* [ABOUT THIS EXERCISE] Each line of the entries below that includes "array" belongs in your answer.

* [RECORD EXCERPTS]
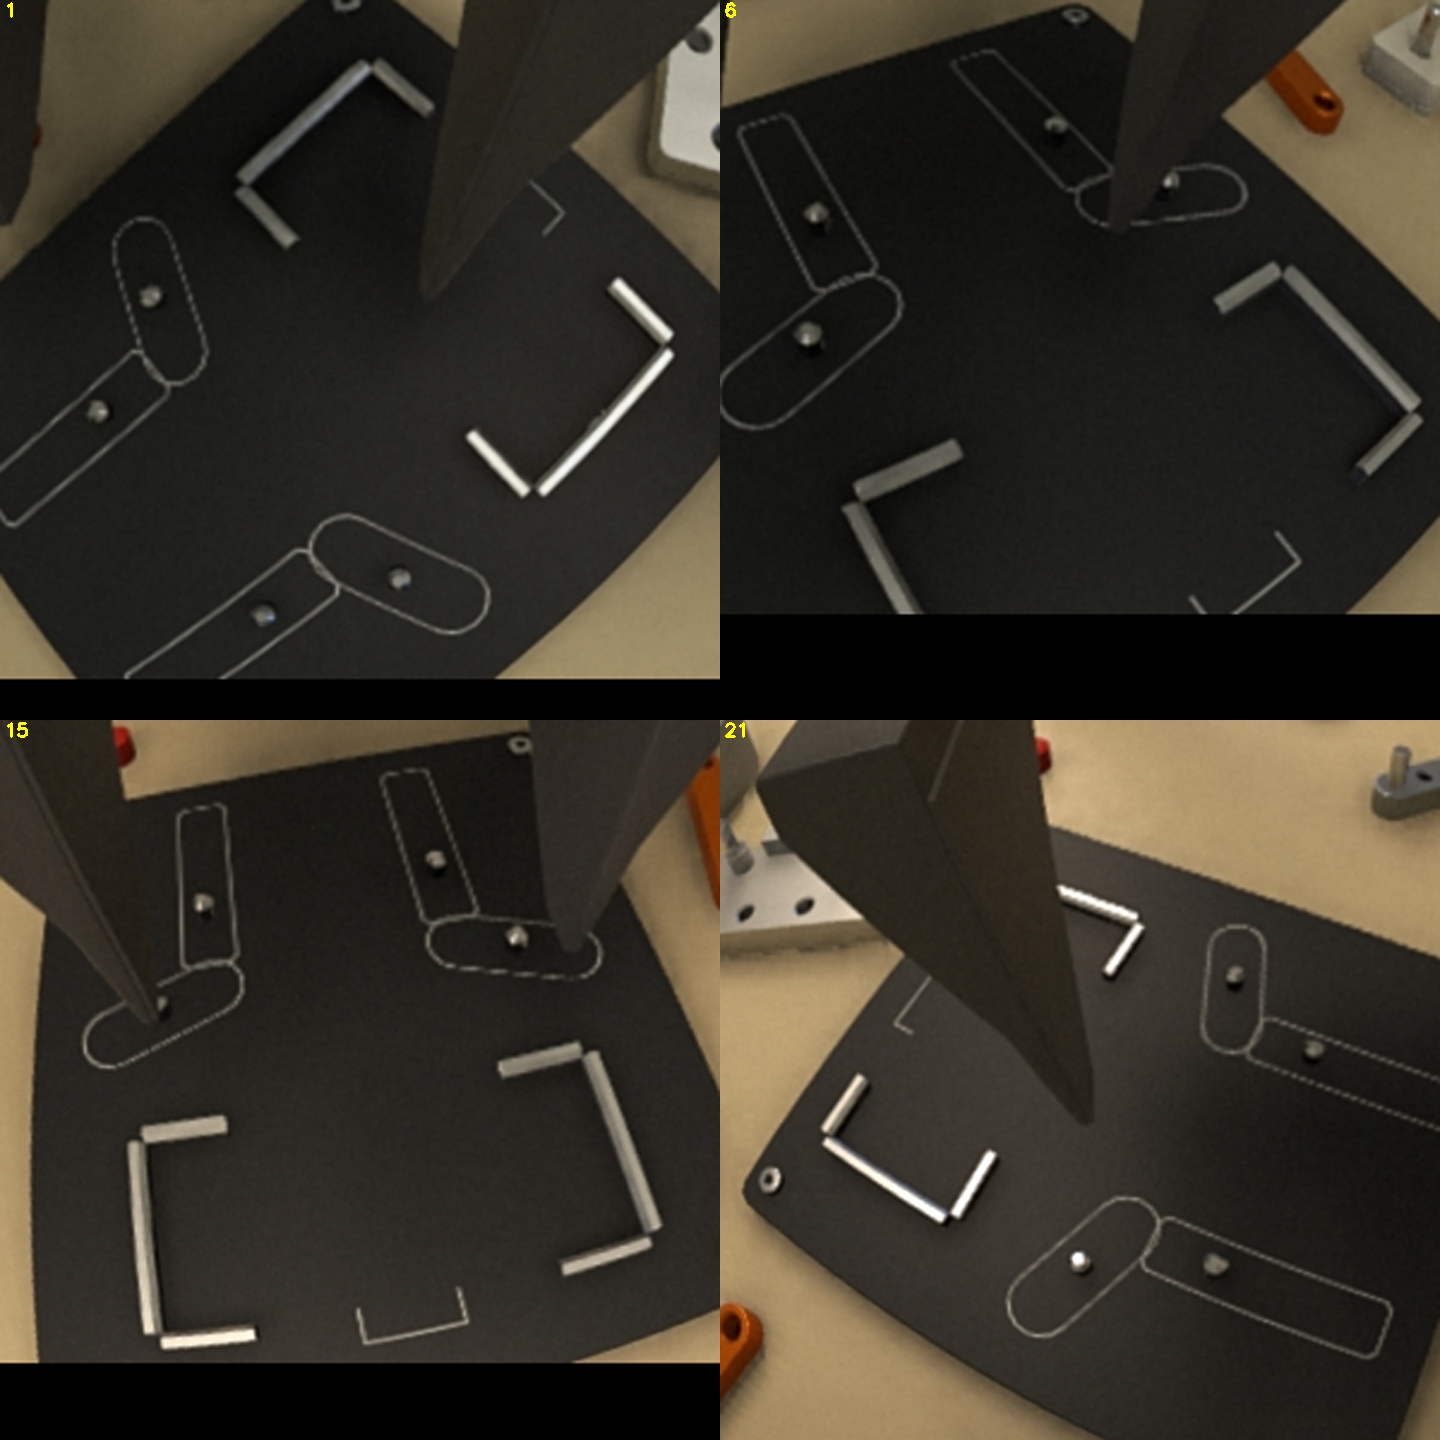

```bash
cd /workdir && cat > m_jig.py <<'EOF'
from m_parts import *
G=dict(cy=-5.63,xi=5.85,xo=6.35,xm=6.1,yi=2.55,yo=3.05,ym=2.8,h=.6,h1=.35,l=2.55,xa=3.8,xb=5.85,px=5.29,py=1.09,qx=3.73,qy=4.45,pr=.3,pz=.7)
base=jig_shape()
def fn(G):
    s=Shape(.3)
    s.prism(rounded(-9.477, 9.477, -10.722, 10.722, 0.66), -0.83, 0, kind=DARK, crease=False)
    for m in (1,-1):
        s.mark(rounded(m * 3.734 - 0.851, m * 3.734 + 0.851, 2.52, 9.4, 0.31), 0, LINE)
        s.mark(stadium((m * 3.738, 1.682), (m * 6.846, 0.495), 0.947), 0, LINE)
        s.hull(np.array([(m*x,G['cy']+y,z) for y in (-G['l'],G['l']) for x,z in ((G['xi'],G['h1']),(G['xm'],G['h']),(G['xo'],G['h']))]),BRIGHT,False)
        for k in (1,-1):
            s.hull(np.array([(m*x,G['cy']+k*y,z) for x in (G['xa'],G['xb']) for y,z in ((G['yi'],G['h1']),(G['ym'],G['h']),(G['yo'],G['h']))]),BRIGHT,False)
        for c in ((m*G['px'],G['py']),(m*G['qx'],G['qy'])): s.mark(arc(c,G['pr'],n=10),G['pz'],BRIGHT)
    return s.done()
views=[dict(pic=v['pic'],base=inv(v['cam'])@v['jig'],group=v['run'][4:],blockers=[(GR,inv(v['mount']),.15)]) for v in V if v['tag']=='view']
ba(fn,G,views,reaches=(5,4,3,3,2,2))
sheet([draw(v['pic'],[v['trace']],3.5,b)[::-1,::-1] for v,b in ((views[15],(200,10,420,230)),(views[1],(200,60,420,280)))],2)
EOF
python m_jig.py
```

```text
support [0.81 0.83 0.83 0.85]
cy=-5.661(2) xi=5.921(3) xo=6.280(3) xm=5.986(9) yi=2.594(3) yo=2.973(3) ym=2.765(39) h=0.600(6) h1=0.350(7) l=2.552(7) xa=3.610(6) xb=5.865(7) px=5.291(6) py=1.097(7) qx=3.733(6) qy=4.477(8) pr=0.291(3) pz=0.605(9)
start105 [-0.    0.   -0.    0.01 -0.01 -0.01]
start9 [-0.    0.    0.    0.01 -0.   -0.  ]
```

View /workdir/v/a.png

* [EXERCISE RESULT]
        s.hull(np.array([(m*x,G['cy']+y,z) for y in (-G['l'],G['l']) for x,z in ((G['xi'],G['h1']),(G['xm'],G['h']),(G['xo'],G['h']))]),BRIGHT,False)
            s.hull(np.array([(m*x,G['cy']+k*y,z) for x in (G['xa'],G['xb']) for y,z in ((G['yi'],G['h1']),(G['ym'],G['h']),(G['yo'],G['h']))]),BRIGHT,False)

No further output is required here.